Common additive thwarts malaria parasite
By Nathan Seppa
An antimicrobial chemical used in mouthwashes has emerged in the unlikely role of malaria fighter. Experiments in mice show that this substance, triclosan, wipes out the parasite responsible for rodent malaria. In test-tube studies, the compound also kills the parasite responsible for most severe cases of malaria in people, scientists in India report.

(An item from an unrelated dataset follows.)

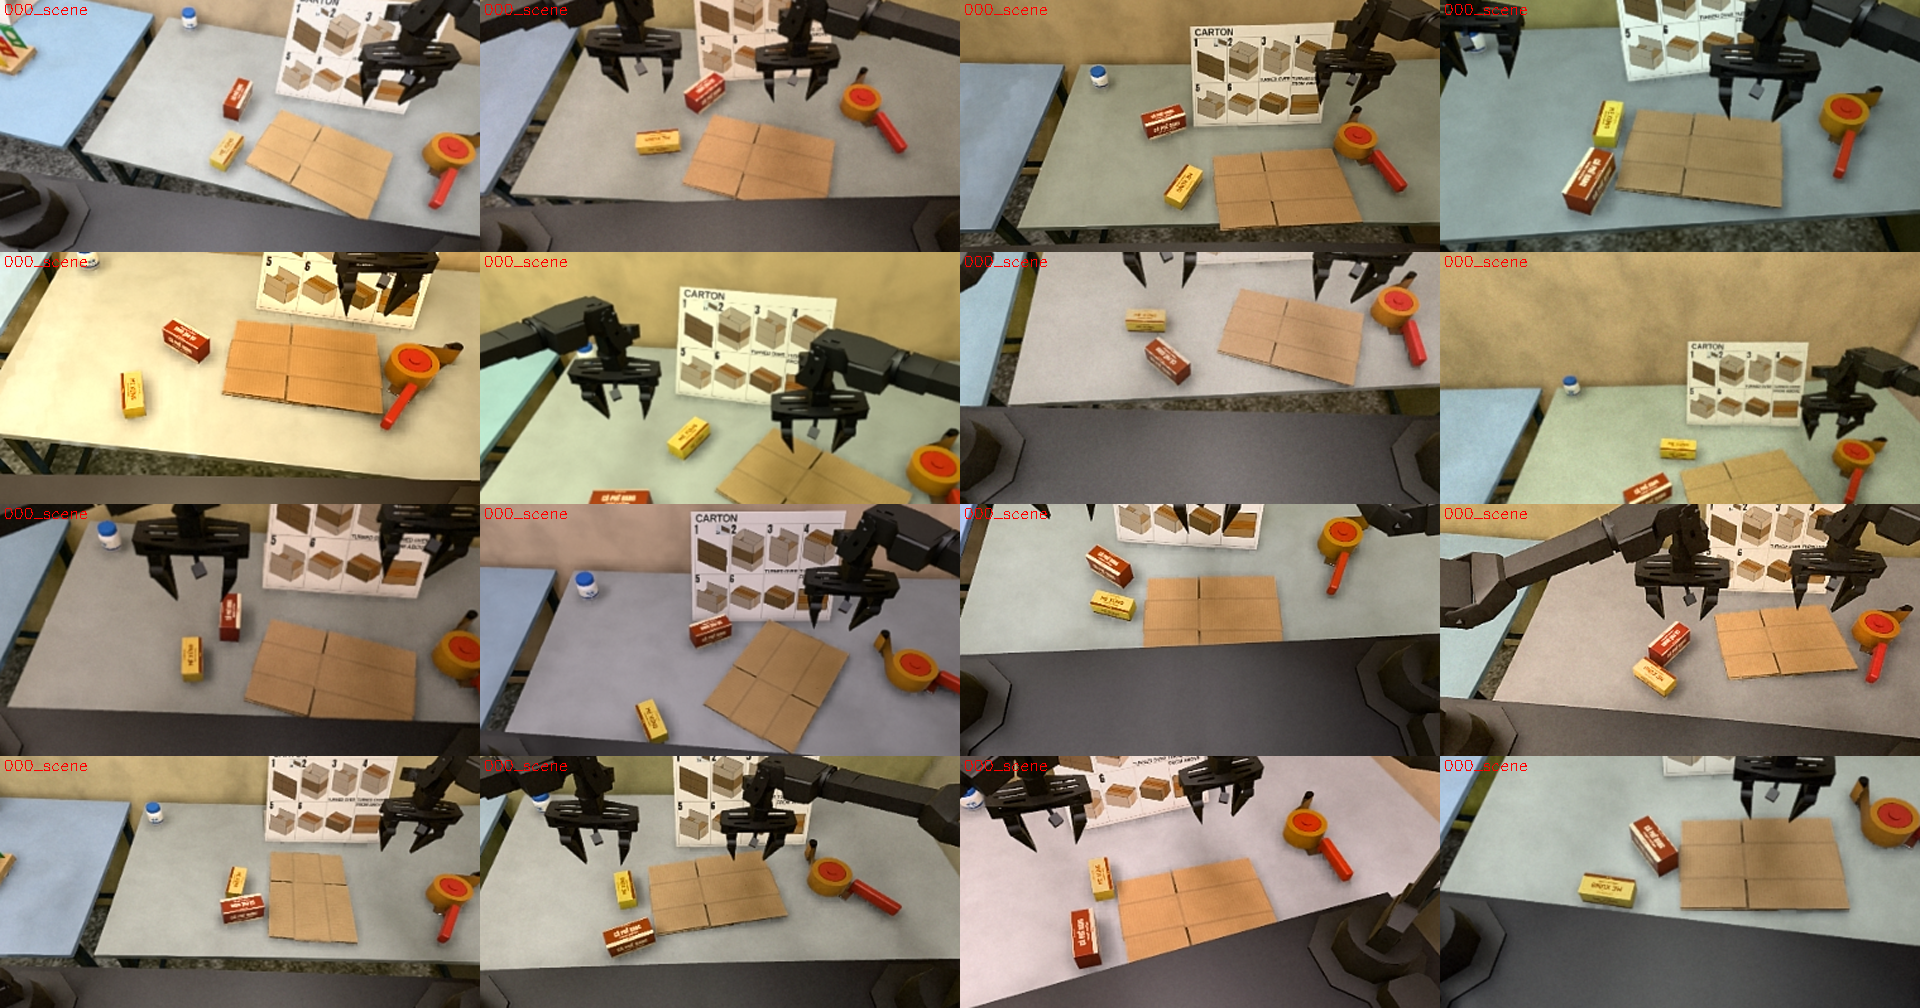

The researchers found that triclosan binds to an enzyme called FabI in Plasmodium falciparum, the parasite infecting people. Without a supply of functional FabI, P. falciparum can’t make some fatty acids that are essential for its survival, says study coauthor Namita Surolia, a biochemist at the Jawaharlal Nehru Centre for Advanced Scientific Research in Bangalore.
The study, described in the February Nature Medicine, is also the first to identify the gene that encodes FabI in the parasite. Surolia collaborated with Avadesha Surolia of the Indian Institute of Science, also in Bangalore.
After finding that triclosan inhibits P. falciparum in a test tube, the researchers infected 10 mice with Plasmodium berghei, the rodent malaria parasite. They then gave four of the mice daily injections of triclosan over 4 days but withheld the chemical from the other six mice. After 8 days, the treated mice had undetectable blood concentrations of P. berghei, whereas the six untreated mice had died from the infection.
The researchers report that the treated mice were still free of parasites 6 weeks later. “If the drug was unstable, the parasite population would be expected to re-emerge, but it hadn’t,” says Matthew Berriman, a biologist at the Sanger Centre of the Wellcome Trust Genome Campus in Cambridge, England.
In the United States, manufacturers put triclosan in toothpaste, soaps, deodorants, skin creams, and acne medications–topical applications intended to kill microbes. Scientists have limited knowledge of the chemical’s effects, including possible toxicity, when taken internally, says Lars Hviid, a parasitologist at the Center for Medical Parasitology in Copenhagen.
Testing for those effects, even of a substance approved for other uses, can be expensive, he notes. Nevertheless, fatty acid biosynthesis in the parasite is “an attractive target” for scientists, Hviid says. Fatty acid production requires FabI in P. falciparum but not in mammals. Therefore, drugs specifically aimed at this enzyme shouldn’t disrupt normal cell functions in people, Berriman says.
P. falciparum has become resistant to several drugs, making the need for new treatments critical. Some resistance to triclosan itself has emerged in bacteria. Thus, the chemical might work best as part of a combination assault on malaria, Hviid says.
Although triclosan neutralizes only one enzyme in the parasite’s fatty acid production, “other enzymes involved may also be susceptible to inhibition,” Hviid says.
Scientists also need to seek new targets outside fatty acid biosynthesis, says Namita Surolia. She plans to test triclosan next on monkeys infected with yet another Plasmodium.